Since the major difficulty in the treatment of PTCL with conventional chemotherapy has been sustaining CR [3, 23, 27, 29, 39], autologous and allogeneic hematopoietic stem cell transplant have been explored as ways to consolidate remissions and prolong survival among PTCL patients treated with anthracycline-based regimens. However, there has been conflicting data regarding the advantage of performing transplantation in first remission in PTCL [82-90].

4.2.3. What Are the Alternatives to Anthracyclines in PTCL Management?

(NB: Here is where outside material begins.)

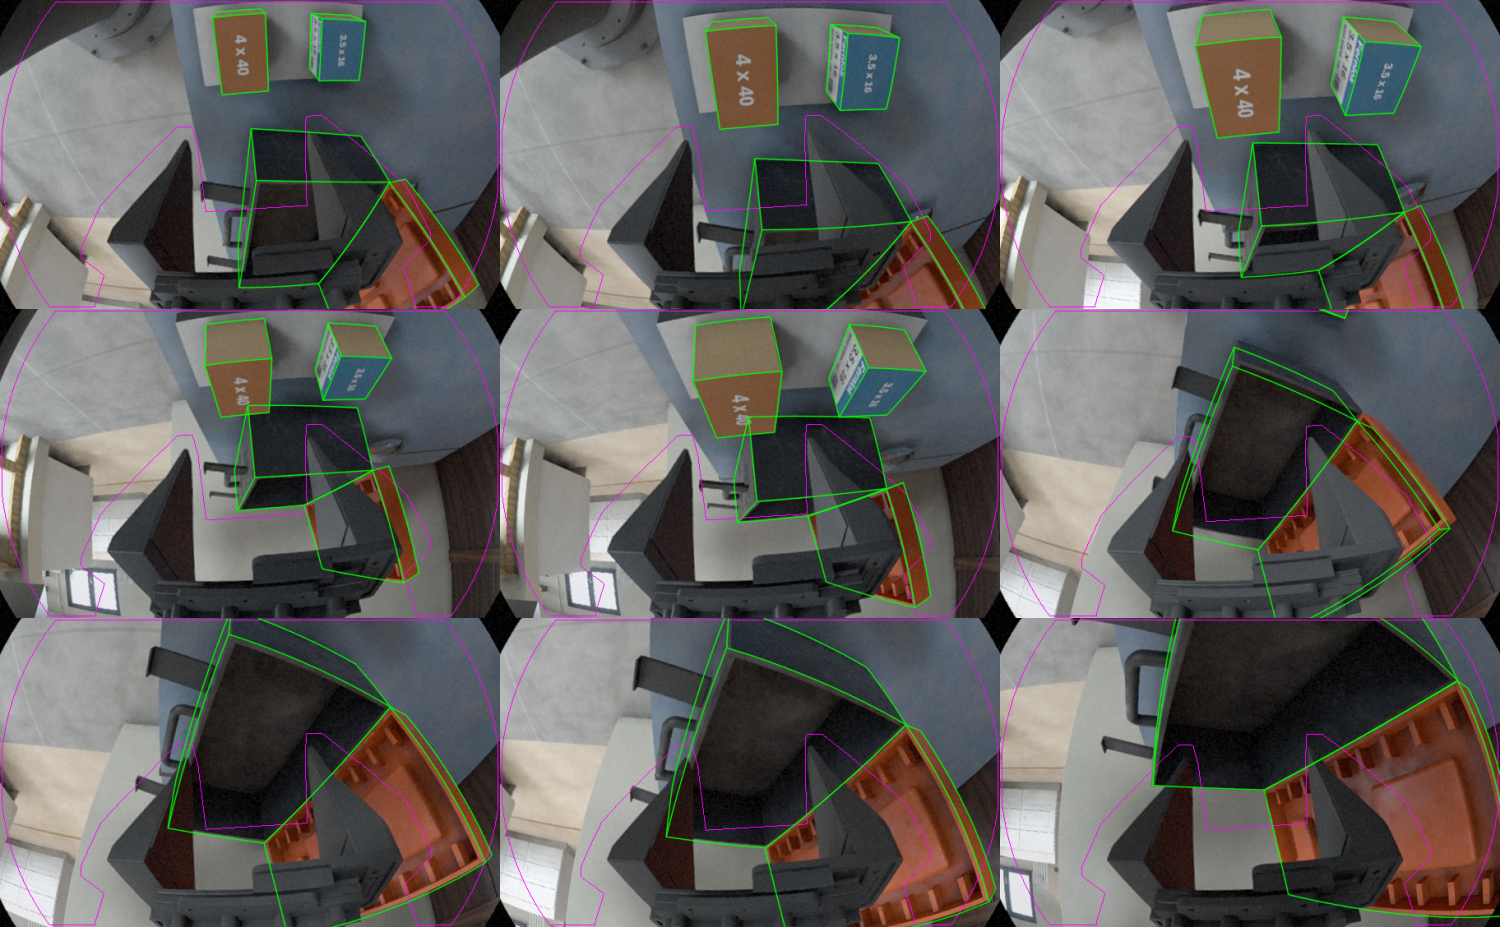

In the search for nonanthracycline alternatives, some agents have demonstrated promise as single agents in NHL in general and PTCL in particular. Of those are the anti-folate agents, such as pralatrexate, which showed 28% overall response rate in patients with relapsed/refractory PTCL and 49% rate of disease control leading to its FDA approval in this setting [91]. Moreover, the activity of purine nucleoside analogues such as pentostatin, nelarabine, and gemcitabine appears promising as well [62–67, 92]. Histone deacetylase (HDAC) inhibitors, such as vorinostat and romidepsin, are another promising group of agents that are being tested as single agents or in combination in treatment of PTCL both front-line and relapsed/refractory settings [93, 94]. Although nonanthracycline-based chemotherapy seems an attractive alternative, comparative studies are needed to establish its benefit over anthracyclines in PTCL.

5. Conclusion

Despite achieving CR with front-line anthracycline-based therapy in more than half of PTCL patients, 5-year OS remains poor for most PTCL subtypes. Although CHOP remains the standard front-line therapy for PTCL, given these poor outcomes, most PTCL patients (with the exception of ALK-positive ALCL) should be considered for clinical trials of initial therapy. Future clinical trials need to focus on subtype-specific treatment, incorporation of newer agents, and nonanthracycline-based combinations to improve the long-term outcome for PTCL patients. Moreover, strategies capable of sustaining responses such as maintenance therapy and transplant consolidation should be actively investigated in prospective clinical trials. Given the small number of PTCL patients seen by any single institution, such trials need to be multicentered and community oncologists should encourage their patients to enroll in such studies whenever available.

Disclosure

Dr. M. J. Lechowicz has been a consultant for the Allos Therapeutics and Eisai in the past. Dr. M. J. Lechowicz has also participated in clinical trials using pralatrexate, romidepsin, and denileukin diftitox. The authors alone are responsible for the content and writing of the paper.